やっと会えたし、話せたし、抱きつけたのだ。
まだ逃さない。頑張れチルちゃん軍。
「そうか」旦那様は困惑した声で呟いた。
「ルイス。おまえはどうだ。随分長く私のすぐ側にいる。もう目眩がするのではないか?」
「いえ。何も。そういえば、寒気もしないし、気分も普通だし、目眩もしないし。あれ?何でだろう」
「そうか。良かった。しかし何故だ・・・」
良い声も戸惑っている。
「・・・!ああ!きっと奥様のせいですよ!」
ルイスが、少し間の抜けた声を上げだ。
「エルサのせい?」
「はい。ここのところ、奥様の護衛でずっと塔の側で過ごしていますが、全然気分が悪くなりません。いつもなら、こんなに長く塔の側でいられないのに。奥様と一緒にいると、大丈夫なんです」
はい。

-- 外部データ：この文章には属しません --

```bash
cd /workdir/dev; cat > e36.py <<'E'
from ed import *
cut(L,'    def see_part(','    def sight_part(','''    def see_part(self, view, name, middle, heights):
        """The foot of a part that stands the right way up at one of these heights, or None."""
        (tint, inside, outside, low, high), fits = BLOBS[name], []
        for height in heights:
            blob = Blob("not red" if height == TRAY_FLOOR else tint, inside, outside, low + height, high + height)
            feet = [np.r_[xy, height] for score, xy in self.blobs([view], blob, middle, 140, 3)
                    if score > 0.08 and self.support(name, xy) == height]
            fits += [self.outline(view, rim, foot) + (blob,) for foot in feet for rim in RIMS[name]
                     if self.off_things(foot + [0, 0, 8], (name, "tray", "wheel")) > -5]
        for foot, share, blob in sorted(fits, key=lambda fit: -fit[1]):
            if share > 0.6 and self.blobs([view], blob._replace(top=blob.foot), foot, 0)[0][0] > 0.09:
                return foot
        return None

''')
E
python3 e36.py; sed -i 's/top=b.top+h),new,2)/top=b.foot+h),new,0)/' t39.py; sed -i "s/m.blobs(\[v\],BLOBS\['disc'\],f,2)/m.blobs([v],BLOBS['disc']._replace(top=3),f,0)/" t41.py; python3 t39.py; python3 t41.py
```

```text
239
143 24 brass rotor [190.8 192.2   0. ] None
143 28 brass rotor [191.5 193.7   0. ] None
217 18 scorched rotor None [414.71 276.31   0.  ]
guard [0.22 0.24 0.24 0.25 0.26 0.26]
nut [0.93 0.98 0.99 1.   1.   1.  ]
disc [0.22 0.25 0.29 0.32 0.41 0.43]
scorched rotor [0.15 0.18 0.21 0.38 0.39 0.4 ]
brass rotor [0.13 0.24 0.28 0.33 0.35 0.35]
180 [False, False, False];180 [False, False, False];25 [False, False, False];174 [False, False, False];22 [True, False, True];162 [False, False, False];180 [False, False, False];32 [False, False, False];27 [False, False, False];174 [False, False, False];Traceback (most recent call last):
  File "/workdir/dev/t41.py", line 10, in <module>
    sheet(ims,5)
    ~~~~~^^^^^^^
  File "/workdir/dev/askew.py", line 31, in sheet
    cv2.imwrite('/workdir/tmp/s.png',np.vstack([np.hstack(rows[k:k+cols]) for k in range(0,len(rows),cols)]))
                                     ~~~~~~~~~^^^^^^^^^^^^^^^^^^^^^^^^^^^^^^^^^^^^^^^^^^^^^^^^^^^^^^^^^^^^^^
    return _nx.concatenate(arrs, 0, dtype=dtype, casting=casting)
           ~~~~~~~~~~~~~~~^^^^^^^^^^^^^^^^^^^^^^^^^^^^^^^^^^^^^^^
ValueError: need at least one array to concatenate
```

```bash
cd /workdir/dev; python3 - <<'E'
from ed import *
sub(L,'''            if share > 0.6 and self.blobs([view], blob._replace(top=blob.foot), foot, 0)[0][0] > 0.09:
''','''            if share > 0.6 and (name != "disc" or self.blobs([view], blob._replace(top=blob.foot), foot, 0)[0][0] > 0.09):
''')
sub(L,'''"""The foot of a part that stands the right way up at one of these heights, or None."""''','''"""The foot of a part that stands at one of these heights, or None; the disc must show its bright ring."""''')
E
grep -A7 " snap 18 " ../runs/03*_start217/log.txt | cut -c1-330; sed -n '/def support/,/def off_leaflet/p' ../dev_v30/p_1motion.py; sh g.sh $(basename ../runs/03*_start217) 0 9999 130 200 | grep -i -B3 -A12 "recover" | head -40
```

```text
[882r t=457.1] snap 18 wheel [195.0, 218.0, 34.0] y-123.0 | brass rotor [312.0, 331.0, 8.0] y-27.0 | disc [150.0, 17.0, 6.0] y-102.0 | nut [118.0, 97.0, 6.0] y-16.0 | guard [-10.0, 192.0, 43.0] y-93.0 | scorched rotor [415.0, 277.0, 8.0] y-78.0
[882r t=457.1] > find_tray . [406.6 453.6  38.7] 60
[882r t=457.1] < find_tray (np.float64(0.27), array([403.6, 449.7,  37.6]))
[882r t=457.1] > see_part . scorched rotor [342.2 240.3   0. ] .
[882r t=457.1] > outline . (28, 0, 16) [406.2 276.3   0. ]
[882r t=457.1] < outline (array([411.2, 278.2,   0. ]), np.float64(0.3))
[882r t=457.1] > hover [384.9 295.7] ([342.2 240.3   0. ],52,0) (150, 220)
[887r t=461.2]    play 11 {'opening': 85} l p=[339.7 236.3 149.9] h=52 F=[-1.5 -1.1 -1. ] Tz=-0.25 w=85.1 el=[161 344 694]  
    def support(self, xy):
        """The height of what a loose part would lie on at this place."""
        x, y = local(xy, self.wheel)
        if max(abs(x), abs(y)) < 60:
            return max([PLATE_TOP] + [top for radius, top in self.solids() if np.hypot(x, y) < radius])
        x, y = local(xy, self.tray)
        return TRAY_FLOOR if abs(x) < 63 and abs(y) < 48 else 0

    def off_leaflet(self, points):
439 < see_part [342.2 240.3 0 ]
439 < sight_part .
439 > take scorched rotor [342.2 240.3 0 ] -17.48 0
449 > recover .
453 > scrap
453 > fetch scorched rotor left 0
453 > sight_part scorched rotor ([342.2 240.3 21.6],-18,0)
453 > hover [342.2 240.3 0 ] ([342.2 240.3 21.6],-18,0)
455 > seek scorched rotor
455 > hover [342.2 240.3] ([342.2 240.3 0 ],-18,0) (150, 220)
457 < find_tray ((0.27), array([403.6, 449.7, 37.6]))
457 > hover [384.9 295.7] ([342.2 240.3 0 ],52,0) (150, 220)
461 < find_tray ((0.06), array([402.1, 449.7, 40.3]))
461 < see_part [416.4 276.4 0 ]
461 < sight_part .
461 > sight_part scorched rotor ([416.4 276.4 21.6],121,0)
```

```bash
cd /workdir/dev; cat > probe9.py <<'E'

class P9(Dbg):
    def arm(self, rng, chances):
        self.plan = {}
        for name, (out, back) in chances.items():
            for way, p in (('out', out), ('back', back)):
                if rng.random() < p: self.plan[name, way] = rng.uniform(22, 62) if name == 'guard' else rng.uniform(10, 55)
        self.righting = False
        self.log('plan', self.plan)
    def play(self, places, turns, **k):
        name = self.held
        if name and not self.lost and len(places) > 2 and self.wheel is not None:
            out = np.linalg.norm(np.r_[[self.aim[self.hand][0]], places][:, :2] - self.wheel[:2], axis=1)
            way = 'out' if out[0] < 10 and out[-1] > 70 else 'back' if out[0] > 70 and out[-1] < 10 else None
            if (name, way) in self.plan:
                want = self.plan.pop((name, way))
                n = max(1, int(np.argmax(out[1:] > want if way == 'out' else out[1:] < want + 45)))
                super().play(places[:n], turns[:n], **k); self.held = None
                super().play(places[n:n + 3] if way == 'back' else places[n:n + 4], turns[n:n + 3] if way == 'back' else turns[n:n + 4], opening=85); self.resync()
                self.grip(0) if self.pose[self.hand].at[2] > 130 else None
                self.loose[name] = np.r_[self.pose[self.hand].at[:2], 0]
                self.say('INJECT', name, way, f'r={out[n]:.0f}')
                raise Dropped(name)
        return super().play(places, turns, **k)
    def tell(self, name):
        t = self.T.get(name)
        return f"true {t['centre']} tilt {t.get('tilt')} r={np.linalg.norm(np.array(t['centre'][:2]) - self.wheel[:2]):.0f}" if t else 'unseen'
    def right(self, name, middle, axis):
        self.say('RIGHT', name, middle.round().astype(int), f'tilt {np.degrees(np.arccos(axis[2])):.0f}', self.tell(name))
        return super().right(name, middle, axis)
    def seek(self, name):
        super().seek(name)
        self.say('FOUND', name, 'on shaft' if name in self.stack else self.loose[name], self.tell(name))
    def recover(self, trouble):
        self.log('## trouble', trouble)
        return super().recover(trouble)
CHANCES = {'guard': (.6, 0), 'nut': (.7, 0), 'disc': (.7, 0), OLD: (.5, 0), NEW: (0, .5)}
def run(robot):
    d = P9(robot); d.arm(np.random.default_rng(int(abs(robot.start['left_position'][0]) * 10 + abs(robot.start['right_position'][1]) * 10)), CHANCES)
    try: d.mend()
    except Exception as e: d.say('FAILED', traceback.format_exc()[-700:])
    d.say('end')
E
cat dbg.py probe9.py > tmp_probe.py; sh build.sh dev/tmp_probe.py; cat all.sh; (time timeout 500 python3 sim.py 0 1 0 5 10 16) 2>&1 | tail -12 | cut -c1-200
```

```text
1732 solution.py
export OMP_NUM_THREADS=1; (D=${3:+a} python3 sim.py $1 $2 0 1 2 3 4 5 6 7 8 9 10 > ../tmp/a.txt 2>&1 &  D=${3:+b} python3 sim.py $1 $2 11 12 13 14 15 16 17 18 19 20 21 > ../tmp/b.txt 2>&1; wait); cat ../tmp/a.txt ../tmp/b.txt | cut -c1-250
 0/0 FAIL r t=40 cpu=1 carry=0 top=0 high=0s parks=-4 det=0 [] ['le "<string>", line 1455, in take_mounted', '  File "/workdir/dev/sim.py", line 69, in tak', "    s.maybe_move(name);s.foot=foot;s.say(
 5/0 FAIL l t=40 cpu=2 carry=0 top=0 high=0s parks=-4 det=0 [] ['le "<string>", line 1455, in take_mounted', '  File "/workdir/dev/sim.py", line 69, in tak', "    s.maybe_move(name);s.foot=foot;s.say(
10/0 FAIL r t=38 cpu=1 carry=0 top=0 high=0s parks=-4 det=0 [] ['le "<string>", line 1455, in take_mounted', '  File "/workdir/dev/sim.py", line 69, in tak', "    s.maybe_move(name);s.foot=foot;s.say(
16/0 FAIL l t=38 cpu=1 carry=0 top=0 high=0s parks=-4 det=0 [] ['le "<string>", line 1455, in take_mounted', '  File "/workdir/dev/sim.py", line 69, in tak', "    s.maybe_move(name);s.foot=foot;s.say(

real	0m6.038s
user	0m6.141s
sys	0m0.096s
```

その通りです。
正確には、私と栄光のチルちゃん軍のおかげです。
旦那様が「エルサ」と私の名前を呼んで、そっと頭を撫でた。
声が優しかったので、顔を上げると、旦那様の顔がすぐ側で、私を見下ろしていた。
でも旦那様の顔はまだ闇に覆われ、まだ見えない。
もうすでに、矢も槍も剣もなかった。
今日の戦いは終わったのだ。
それでもまだ駄目だった。
手を挙げて、旦那様の顔をそっとなぞった。
旦那様は一瞬驚いたようにビクッと揺れたけれど、私のしたいようにさせてくれた。
顔が見えないなら、せめて旦那様の顔の形だけでも知りたかったのだ。
☆
「すげえよ!奥様、マジすげえよ!俺、感動した。マジであんたを尊敬する!やっぱ、あれぐらい積極的に攻めないと駄目なんだな。いやあ。勉強になったわ。マジすげえ」
帰り道は、ルイスがマジうるさかった。
その日は、旦那様の顔をなぞった手を、私の顔に当てて眠った。
けれど、夢の中でも旦那様の顔は見えなかった。